For a time, even after the massacre at Tiananmen Square, it seemed possible that China might also evolve to tolerate more political freedom. Lawyers were allowed to represent dissidents and more religious worship was tolerated. Tens of thousands of Chinese educated abroad returned home with a taste of economic and political freedom. The hope was that China might evolve, if not into a Western or Japanese democracy, perhaps into a state on the Singapore model of relatively tolerant and uncorrupt one-party rule.
Those hopes have been dashed, starting in the years of Hu Jintao and especially in the ascendancy of President Xi Jinping. At home, economic reforms have stalled as the Party maintains political control over finance and refuses to reform state-owned industries. Donald Trump’s policies have exposed a vulnerability in China’s export-dependent economic model that relies too much on theft and predatory behavior against foreign companies. Beijing must impose currency controls to stop capital flight by Chinese who want a safe haven abroad.
This retrenchment in economic reform has coincided with increasingly draconian political control at home. Self-confident regimes don’t jail human-rights lawyers, crack down on churches or create a Great Firewall and employ tens of thousands of censors to control the internet. Most horrifying has been the effort to eliminate the culture and religion of the Uighur Muslim population in the western region of Xinjiang.

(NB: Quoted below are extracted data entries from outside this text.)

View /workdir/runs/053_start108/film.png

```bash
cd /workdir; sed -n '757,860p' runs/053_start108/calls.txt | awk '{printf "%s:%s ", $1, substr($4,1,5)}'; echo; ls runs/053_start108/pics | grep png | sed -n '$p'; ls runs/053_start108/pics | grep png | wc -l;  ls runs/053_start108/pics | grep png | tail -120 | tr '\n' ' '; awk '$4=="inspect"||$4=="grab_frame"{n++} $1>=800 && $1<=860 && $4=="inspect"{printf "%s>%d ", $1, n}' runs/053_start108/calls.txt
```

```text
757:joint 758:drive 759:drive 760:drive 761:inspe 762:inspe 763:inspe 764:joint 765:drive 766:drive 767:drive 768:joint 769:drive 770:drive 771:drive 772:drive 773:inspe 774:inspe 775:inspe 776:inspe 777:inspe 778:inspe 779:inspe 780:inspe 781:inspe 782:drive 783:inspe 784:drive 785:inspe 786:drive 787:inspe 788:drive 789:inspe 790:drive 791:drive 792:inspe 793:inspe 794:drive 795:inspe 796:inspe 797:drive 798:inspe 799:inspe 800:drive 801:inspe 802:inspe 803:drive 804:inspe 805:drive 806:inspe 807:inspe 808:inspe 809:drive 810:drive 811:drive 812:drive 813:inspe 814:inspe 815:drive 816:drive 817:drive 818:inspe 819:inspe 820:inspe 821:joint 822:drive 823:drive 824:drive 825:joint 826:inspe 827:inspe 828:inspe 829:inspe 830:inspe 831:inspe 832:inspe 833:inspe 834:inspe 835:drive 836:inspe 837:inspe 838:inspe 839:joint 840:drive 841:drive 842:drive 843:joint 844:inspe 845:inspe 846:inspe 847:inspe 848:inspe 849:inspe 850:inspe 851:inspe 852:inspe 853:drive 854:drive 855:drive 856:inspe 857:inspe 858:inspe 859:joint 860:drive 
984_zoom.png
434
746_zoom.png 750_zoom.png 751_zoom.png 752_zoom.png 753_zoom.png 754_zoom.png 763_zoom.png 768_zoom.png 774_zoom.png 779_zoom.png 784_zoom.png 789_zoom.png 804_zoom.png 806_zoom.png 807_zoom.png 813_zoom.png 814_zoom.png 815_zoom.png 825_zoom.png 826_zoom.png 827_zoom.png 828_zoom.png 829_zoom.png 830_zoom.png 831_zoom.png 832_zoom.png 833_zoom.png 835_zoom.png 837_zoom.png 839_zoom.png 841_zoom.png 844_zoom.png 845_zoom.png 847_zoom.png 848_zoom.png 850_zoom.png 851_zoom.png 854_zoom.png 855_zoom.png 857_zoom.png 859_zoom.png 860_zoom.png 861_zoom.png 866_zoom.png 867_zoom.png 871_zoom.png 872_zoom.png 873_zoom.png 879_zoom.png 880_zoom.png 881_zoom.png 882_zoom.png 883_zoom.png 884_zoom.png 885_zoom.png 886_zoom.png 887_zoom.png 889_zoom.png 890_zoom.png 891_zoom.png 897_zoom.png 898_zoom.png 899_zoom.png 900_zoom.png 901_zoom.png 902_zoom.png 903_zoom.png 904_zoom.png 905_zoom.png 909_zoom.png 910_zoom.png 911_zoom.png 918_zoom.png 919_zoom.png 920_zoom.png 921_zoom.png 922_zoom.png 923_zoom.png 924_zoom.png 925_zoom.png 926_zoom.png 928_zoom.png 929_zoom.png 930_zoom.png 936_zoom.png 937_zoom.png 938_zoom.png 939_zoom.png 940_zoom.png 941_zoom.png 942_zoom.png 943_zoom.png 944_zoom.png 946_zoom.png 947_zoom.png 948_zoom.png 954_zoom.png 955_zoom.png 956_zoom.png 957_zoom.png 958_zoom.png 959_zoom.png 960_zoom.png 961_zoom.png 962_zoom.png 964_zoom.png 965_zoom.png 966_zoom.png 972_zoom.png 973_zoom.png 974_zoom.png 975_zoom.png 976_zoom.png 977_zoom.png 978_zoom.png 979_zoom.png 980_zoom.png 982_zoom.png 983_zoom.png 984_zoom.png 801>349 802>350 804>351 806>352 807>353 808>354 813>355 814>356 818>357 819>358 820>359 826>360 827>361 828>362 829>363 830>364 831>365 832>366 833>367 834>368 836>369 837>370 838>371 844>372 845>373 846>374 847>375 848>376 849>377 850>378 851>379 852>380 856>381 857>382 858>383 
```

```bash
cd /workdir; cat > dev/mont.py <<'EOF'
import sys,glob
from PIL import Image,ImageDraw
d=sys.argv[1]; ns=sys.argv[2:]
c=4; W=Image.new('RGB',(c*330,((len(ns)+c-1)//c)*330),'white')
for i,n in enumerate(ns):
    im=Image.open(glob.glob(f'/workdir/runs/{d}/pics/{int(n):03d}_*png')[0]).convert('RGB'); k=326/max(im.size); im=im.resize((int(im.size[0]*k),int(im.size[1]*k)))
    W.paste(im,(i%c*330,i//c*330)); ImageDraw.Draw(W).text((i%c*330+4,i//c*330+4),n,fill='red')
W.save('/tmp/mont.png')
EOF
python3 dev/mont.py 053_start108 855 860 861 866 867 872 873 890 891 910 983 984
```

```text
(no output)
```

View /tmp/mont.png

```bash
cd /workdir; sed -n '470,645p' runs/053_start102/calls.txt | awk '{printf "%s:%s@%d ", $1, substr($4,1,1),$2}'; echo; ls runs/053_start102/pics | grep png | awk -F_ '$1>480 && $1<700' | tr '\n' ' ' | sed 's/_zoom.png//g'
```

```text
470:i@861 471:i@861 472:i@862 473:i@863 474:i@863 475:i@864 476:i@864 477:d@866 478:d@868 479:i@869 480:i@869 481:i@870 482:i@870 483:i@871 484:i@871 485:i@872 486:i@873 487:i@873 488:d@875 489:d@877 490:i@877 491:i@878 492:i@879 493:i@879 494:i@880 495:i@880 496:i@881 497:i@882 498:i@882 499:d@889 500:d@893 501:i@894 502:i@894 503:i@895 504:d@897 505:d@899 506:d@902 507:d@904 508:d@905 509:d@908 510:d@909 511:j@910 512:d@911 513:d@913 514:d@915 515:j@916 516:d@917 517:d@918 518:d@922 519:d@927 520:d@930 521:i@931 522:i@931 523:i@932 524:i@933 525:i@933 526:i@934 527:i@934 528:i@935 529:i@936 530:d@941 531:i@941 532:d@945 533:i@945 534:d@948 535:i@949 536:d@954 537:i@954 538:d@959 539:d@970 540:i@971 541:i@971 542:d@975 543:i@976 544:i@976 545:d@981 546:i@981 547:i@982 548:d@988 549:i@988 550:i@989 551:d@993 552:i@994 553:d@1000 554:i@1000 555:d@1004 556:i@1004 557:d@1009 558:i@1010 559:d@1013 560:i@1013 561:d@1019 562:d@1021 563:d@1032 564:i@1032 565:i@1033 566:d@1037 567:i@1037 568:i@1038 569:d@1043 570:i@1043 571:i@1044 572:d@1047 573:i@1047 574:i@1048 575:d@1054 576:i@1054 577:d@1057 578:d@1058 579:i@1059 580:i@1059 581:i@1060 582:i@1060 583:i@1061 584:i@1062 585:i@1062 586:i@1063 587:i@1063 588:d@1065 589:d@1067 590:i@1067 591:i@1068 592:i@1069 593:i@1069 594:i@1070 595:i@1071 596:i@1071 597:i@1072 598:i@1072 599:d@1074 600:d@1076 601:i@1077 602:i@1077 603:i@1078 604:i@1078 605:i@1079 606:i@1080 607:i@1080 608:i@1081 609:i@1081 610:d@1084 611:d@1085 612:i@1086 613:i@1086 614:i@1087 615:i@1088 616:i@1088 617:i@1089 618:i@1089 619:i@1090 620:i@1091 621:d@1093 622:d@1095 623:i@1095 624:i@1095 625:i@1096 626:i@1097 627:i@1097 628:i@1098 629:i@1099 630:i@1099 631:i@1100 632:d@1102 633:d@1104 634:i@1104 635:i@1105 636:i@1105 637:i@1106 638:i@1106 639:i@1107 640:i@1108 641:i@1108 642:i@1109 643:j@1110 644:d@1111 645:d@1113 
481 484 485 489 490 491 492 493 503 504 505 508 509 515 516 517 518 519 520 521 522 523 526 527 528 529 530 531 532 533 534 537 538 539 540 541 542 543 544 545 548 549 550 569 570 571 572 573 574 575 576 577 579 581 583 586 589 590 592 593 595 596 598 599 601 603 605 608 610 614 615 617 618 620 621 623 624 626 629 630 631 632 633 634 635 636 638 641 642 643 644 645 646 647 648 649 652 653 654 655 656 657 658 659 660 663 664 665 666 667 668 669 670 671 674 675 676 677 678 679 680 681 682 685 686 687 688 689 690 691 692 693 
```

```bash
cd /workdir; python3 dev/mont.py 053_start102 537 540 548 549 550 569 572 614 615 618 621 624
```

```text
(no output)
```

Then there is China’s attempt to dominate the Asia-Pacific, often by bullying its weaker neighbors. It has illegally occupied islands in the South China Sea and turned them into de facto military bases. Its burgeoning navy harasses foreign ships in international waters.
But Chinese leaders also know that their behavior is producing a global backlash that they should not underestimate. Trump’s policy reflects a new bipartisan American consensus that China’s economic abuses must be confronted.
We are not among those who believe that China’s economy must be decoupled from America’s or that China must be “contained” a la the Soviet Union. At least not yet. China’s economy can’t be sent into recession without damaging consequences for American workers and companies. The U.S. Needs to co-exist with a rising China, cooperating when it makes sense but pushing back when China violates global norms. This will be the great test of statesmanship for a generation or more.
Yet how this drama turns out will depend more on how China’s ruling Communist Party behaves. The Party’s legitimacy depends on economic growth that will be harder to sustain as it must innovate to prosper. The rest of the world will no longer let China steal its way to dominance, and it will not passively allow the Indo-Pacific to become part of a modern Chinese dynasty. China will prosper more if it plays by the rules of world order.